Culler was Fellow in French and Director of Studies in Modern Languages at Selwyn College, Cambridge University, from 1969 to 1974, and Fellow of Brasenose College, Oxford and University Lecturer in French from 1974 to 1977. He was visiting professor of French and Comparative Literature at Yale University in 1975. He is a past president of the Semiotic Society of America (1988), the American Comparative Literature Association (1999–2001), Secretary of the American Council of Learned Societies (2013–17), and Chair of the New York Council for the Humanities (2016–17). He has been elected a fellow of the American Academy of Arts and Sciences (2001–), the American Philosophical Society (2006–), and the British Academy (2020-). In 2025 he received an honorary doctorate from the University of Paris VII, and in 2026 a lifetime achievement award from the international Society for the Study of Narrative.
Currently, he is Class of 1916 Professor of English and Comparative Literature, emeritus, at Cornell University. He retired in 2019 after teaching for over fifty years.

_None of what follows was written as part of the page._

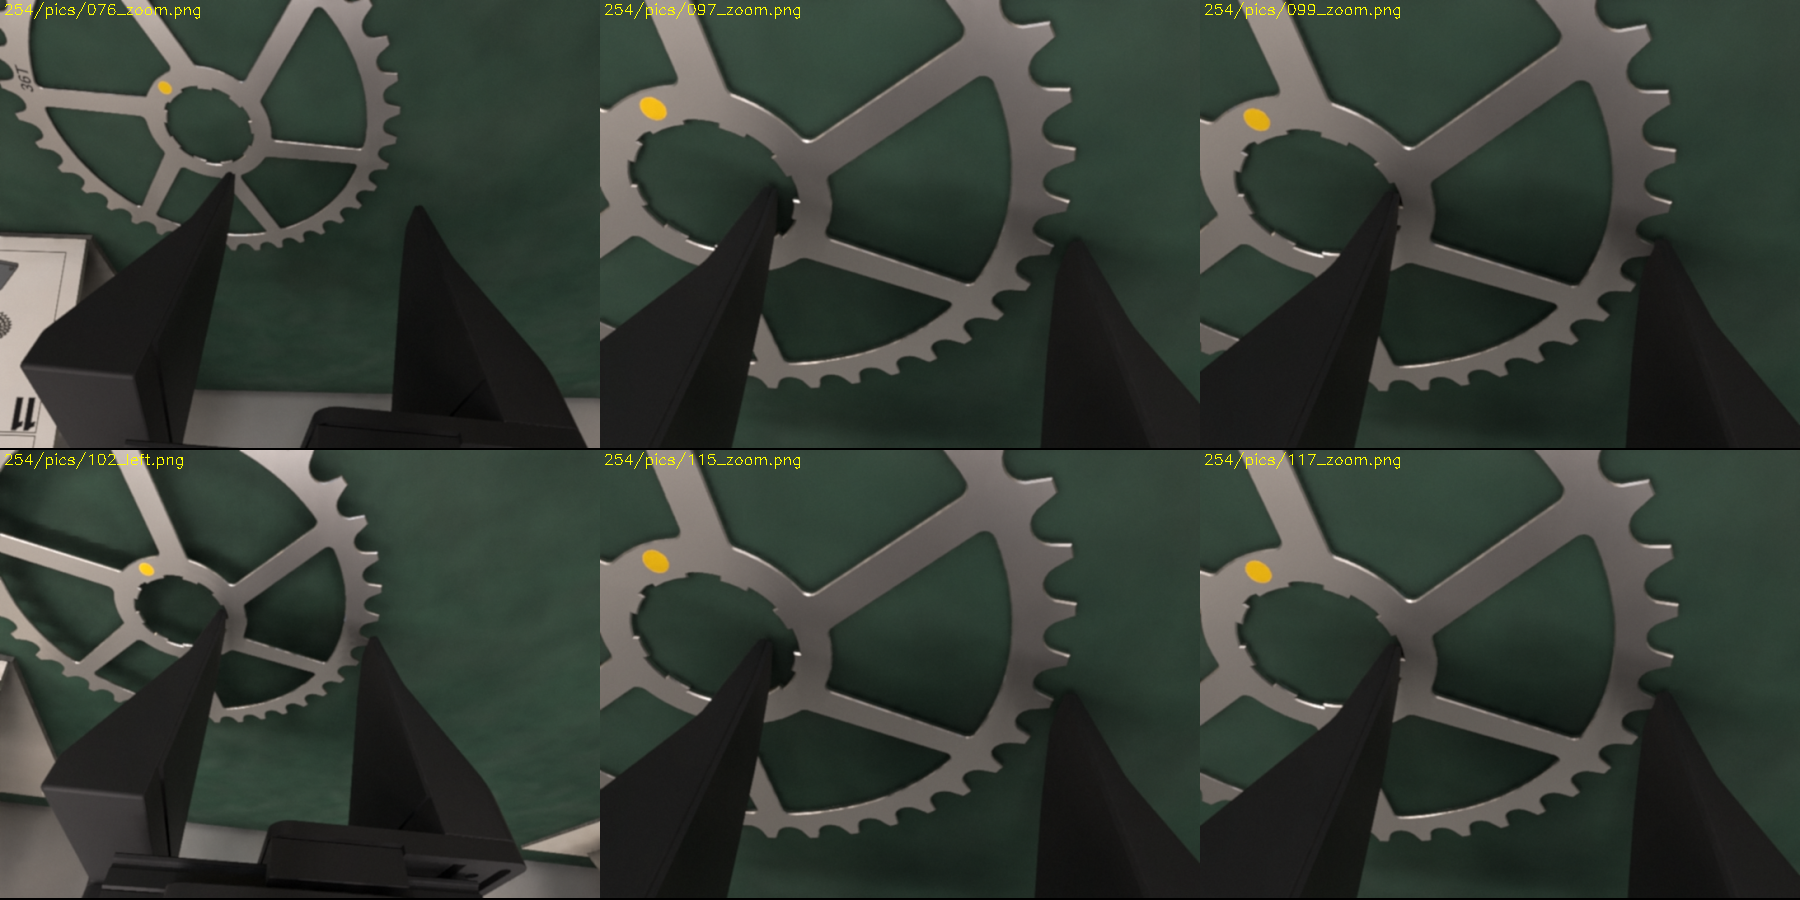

In the years 1971–1974, he was married to the poet Veronica Forrest-Thomson. Culler is currently married to deconstructionist critic Professor Cynthia Chase.

==Major works==
Culler's Structuralist Poetics: Structuralism, Linguistics and the Study of Literature won the James Russell Lowell Prize from the Modern Language Association of America in 1976 for an outstanding book of criticism. Structuralist Poetics was one of the first introductions to the French structuralist movement available in English. His 1982 book 'On Deconstruction: Theory and Criticism after Structuralism' did much the same for subsequent developments in French philosophy and critical theory.

Culler's contribution to the Very Short Introductions series, Literary Theory: A Very Short Introduction, received praise for its innovative technique of organization. It has been translated into 26 languages, including Kurdish, Latvian, and Albanian. Instead of chapters on critical schools and their methods, the book's eight chapters address issues and problems of literary theory.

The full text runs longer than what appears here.